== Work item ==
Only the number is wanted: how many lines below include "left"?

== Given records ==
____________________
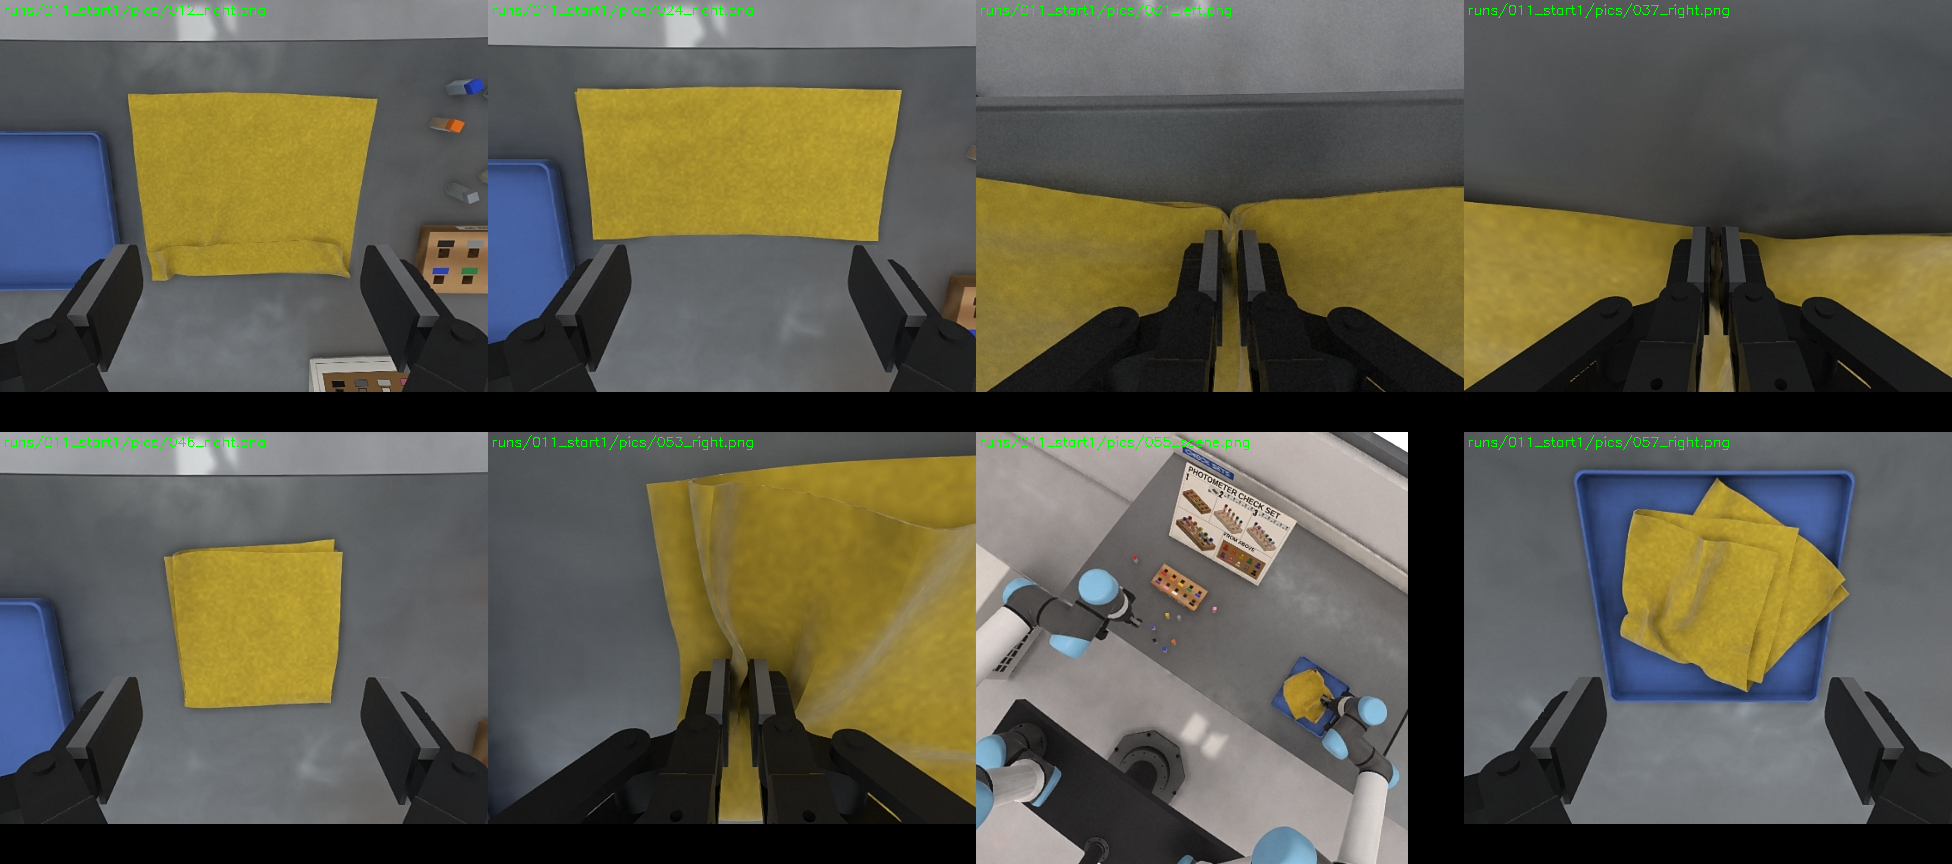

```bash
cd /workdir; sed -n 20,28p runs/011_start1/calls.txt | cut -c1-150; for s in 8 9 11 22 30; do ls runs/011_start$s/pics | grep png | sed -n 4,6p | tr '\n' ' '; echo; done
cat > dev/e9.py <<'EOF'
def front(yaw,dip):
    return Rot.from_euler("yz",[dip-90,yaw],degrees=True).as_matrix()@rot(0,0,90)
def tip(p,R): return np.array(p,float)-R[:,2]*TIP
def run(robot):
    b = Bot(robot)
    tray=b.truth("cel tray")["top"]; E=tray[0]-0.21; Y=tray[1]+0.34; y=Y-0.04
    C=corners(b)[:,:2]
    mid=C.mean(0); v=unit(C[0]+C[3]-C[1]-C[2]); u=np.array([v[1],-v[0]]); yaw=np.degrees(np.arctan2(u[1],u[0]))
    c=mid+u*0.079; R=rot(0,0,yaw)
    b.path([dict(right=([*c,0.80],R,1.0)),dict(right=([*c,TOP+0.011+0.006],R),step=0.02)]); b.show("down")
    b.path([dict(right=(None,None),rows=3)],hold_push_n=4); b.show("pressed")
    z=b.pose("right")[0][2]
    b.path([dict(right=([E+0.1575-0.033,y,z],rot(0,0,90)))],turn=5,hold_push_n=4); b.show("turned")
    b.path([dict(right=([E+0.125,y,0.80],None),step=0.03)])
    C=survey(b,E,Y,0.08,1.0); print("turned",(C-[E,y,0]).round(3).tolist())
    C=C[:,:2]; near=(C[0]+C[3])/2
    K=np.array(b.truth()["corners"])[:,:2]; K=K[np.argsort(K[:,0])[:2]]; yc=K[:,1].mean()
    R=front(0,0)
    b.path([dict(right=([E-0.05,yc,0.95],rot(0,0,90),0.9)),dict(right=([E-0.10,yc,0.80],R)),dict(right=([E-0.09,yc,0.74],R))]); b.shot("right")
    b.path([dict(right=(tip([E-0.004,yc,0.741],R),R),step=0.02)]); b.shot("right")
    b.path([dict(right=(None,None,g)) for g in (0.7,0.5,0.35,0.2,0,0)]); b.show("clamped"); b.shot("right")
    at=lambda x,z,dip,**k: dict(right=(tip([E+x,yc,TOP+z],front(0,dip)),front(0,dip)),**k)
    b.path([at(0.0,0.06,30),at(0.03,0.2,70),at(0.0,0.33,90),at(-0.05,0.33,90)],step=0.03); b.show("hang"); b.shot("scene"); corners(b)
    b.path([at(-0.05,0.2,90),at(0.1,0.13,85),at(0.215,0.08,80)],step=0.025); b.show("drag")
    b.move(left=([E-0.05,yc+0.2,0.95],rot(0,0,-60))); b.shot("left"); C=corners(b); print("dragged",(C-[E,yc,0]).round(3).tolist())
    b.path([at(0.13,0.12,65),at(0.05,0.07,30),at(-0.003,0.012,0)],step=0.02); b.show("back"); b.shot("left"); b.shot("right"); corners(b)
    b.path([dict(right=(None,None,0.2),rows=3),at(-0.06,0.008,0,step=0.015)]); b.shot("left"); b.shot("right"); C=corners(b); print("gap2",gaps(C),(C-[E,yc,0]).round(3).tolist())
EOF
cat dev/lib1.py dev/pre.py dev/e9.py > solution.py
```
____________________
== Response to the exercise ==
3